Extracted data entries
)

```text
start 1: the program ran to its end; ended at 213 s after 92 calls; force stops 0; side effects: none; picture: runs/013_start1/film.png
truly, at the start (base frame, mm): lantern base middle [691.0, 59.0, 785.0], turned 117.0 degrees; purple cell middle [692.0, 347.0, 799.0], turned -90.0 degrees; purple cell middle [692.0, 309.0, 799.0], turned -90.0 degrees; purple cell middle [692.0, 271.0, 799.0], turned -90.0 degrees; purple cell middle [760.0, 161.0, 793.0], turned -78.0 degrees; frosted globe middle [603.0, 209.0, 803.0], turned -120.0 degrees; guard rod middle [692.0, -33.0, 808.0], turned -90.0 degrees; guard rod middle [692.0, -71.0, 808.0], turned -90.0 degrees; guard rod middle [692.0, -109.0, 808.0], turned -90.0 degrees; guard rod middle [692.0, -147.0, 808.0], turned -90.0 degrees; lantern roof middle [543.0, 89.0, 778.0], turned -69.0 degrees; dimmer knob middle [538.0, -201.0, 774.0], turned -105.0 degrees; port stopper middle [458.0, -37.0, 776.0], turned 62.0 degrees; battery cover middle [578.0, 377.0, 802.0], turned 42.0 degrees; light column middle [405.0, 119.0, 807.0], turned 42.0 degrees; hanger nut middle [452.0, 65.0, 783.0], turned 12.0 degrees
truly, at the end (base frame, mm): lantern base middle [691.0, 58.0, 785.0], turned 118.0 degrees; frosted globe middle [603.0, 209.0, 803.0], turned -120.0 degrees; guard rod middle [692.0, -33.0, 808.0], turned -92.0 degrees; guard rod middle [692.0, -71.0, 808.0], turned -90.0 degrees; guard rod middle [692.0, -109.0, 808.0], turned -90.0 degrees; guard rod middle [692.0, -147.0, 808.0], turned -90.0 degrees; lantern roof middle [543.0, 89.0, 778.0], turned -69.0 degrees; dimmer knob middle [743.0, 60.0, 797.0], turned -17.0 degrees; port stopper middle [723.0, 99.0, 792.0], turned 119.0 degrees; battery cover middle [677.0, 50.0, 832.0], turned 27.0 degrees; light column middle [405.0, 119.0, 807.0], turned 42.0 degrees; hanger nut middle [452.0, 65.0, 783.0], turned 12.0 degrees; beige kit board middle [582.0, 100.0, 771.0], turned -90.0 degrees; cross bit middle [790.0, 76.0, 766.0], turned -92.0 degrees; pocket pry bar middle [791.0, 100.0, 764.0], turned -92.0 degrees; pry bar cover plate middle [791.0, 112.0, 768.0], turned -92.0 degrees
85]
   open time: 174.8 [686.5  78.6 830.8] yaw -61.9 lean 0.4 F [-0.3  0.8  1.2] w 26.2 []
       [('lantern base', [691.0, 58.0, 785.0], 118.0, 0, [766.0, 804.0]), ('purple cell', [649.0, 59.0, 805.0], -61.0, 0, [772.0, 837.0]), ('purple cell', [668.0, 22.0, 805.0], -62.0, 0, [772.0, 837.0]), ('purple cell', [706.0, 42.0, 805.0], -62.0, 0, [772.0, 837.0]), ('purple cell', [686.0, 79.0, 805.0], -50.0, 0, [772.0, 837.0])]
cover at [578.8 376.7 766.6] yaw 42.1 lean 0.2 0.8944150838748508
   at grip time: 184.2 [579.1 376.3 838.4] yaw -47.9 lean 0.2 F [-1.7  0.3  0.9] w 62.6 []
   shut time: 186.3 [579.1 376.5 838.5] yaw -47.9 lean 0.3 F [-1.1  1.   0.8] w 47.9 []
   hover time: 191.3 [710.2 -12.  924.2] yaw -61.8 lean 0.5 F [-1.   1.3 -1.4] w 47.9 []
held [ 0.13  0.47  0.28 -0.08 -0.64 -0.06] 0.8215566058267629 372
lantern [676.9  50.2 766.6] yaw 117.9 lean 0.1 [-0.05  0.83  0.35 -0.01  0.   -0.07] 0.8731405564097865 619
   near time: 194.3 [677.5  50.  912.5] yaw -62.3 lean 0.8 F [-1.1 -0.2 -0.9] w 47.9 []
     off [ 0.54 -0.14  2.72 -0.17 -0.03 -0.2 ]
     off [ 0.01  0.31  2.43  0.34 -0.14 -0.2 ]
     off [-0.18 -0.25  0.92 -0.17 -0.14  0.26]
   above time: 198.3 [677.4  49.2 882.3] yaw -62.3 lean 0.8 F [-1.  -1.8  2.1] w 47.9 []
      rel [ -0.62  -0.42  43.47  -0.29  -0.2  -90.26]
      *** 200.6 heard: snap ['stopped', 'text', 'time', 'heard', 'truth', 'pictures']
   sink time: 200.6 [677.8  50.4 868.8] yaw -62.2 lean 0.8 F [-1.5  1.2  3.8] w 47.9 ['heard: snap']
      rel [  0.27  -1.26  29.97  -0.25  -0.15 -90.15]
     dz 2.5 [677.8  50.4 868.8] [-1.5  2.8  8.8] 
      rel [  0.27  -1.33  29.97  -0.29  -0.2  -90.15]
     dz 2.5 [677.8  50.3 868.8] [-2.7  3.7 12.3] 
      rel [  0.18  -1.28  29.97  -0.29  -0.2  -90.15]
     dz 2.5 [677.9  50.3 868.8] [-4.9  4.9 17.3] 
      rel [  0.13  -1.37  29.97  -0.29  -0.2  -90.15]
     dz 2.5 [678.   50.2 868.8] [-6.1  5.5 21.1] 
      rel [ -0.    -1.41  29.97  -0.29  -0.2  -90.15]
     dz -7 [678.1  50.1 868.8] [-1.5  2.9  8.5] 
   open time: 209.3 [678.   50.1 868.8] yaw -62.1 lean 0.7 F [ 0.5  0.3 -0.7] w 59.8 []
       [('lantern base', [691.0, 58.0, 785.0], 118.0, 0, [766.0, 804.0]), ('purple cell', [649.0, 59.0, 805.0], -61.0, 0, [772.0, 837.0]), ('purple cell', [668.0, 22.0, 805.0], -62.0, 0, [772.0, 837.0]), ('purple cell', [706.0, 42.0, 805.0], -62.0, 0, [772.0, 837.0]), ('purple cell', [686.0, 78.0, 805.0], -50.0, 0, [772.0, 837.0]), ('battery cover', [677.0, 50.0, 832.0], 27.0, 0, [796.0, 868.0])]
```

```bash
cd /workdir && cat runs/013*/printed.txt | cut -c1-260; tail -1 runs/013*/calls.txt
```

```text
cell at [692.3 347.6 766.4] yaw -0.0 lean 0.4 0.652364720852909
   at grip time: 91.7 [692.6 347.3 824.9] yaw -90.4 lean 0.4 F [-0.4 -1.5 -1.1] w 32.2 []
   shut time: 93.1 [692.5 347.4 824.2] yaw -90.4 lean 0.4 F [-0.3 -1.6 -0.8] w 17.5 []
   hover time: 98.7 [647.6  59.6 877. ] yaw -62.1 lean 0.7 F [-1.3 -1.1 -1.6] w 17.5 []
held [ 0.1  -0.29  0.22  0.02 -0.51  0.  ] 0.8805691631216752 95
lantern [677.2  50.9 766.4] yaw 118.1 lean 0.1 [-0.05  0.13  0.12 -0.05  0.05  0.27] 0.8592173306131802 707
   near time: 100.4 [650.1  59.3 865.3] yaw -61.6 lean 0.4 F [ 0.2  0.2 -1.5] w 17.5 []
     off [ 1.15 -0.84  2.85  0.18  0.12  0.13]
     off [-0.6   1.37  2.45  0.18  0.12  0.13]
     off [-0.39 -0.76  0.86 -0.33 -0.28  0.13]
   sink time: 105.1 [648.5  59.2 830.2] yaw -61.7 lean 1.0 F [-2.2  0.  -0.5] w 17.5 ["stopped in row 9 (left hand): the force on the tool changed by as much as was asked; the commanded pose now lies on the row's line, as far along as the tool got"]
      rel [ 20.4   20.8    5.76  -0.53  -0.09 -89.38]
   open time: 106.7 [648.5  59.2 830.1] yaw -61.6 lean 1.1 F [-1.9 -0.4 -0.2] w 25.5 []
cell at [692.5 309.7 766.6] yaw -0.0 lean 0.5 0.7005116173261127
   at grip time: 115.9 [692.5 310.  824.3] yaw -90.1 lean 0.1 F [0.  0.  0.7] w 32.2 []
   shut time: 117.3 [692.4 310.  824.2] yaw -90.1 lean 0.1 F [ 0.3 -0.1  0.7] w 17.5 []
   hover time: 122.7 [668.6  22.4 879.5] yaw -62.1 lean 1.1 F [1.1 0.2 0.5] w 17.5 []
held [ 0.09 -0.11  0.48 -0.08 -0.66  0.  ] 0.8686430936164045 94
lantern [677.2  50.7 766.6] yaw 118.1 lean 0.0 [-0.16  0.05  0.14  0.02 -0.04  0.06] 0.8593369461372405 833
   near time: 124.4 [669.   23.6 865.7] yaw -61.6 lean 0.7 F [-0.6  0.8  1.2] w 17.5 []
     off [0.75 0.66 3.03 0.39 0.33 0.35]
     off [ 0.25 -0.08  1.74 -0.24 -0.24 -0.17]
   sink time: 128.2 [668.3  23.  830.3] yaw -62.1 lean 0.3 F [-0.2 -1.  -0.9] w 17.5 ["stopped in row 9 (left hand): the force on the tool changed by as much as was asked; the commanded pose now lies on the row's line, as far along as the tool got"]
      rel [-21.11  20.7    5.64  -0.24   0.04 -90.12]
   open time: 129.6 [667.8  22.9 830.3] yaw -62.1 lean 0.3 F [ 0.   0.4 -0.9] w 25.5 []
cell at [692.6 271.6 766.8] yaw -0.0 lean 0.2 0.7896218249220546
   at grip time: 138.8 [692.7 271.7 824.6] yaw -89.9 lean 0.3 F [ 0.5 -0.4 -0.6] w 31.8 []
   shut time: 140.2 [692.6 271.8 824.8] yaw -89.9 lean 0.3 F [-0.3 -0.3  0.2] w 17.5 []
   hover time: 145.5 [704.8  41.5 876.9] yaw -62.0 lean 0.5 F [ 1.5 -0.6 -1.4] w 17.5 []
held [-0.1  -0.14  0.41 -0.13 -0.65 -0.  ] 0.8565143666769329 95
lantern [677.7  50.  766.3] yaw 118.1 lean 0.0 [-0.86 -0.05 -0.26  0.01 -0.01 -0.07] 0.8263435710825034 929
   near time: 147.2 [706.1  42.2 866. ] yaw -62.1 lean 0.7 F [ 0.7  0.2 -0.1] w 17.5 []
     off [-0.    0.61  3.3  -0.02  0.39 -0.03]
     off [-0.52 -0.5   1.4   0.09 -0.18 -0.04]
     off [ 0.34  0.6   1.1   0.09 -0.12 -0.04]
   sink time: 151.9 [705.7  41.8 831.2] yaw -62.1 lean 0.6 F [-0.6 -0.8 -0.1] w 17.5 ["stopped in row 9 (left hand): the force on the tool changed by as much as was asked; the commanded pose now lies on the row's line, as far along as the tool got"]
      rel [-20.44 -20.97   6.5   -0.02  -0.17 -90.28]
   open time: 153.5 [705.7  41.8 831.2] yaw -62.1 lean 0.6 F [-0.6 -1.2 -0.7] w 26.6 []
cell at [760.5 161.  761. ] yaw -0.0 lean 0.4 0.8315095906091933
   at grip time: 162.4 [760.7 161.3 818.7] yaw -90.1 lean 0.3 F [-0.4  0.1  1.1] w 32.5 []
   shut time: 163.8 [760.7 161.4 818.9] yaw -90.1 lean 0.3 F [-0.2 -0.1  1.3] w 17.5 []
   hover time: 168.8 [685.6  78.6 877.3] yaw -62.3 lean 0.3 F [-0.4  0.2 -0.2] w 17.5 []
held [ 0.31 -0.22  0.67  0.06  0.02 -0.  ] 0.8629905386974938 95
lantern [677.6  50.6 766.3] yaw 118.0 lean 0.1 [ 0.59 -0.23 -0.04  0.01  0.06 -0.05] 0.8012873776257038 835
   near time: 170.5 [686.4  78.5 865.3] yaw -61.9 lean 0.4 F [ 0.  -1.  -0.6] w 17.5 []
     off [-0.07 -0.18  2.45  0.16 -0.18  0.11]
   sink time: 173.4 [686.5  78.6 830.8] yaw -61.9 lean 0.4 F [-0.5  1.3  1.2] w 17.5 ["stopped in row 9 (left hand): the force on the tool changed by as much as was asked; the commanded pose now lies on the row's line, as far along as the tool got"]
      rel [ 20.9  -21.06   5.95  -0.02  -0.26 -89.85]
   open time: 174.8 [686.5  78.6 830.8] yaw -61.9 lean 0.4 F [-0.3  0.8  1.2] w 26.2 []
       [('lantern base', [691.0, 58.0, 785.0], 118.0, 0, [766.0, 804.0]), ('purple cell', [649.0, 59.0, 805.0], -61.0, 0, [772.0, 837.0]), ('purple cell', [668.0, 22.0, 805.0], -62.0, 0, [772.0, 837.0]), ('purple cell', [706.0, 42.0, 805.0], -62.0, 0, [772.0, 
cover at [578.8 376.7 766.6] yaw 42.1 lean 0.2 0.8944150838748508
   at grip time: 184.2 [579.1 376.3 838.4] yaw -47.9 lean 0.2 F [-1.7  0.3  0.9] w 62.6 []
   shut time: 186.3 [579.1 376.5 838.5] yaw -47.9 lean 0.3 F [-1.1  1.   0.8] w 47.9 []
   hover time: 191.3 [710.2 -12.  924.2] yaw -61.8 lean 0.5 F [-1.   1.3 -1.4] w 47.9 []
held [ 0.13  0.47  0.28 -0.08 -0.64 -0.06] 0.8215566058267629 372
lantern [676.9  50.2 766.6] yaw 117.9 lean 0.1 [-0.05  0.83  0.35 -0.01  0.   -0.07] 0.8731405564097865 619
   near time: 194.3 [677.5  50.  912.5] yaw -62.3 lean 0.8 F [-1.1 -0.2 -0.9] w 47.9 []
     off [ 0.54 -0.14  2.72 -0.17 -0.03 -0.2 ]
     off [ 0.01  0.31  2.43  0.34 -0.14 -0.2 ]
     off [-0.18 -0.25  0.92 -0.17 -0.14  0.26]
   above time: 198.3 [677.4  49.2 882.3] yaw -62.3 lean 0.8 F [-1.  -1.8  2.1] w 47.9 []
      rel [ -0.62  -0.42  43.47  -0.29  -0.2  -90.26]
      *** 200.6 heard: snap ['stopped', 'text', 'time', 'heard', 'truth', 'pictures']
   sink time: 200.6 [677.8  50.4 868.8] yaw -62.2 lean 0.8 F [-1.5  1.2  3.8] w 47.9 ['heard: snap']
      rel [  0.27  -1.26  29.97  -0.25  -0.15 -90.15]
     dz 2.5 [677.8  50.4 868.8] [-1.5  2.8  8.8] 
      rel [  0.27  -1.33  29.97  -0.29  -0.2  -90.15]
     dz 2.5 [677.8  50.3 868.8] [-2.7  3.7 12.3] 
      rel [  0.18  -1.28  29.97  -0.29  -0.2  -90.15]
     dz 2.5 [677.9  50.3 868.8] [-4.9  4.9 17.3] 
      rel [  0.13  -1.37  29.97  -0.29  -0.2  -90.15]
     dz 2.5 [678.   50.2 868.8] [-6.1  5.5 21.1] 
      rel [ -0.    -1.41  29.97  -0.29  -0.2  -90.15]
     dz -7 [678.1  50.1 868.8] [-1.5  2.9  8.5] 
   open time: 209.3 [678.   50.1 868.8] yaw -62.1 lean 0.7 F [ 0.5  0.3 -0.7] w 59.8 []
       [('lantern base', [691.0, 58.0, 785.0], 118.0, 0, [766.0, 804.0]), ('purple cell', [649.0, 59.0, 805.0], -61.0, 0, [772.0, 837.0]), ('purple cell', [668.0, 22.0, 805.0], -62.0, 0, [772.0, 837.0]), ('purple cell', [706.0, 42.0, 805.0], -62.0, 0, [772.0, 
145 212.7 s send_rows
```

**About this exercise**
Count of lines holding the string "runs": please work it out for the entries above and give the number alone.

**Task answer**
2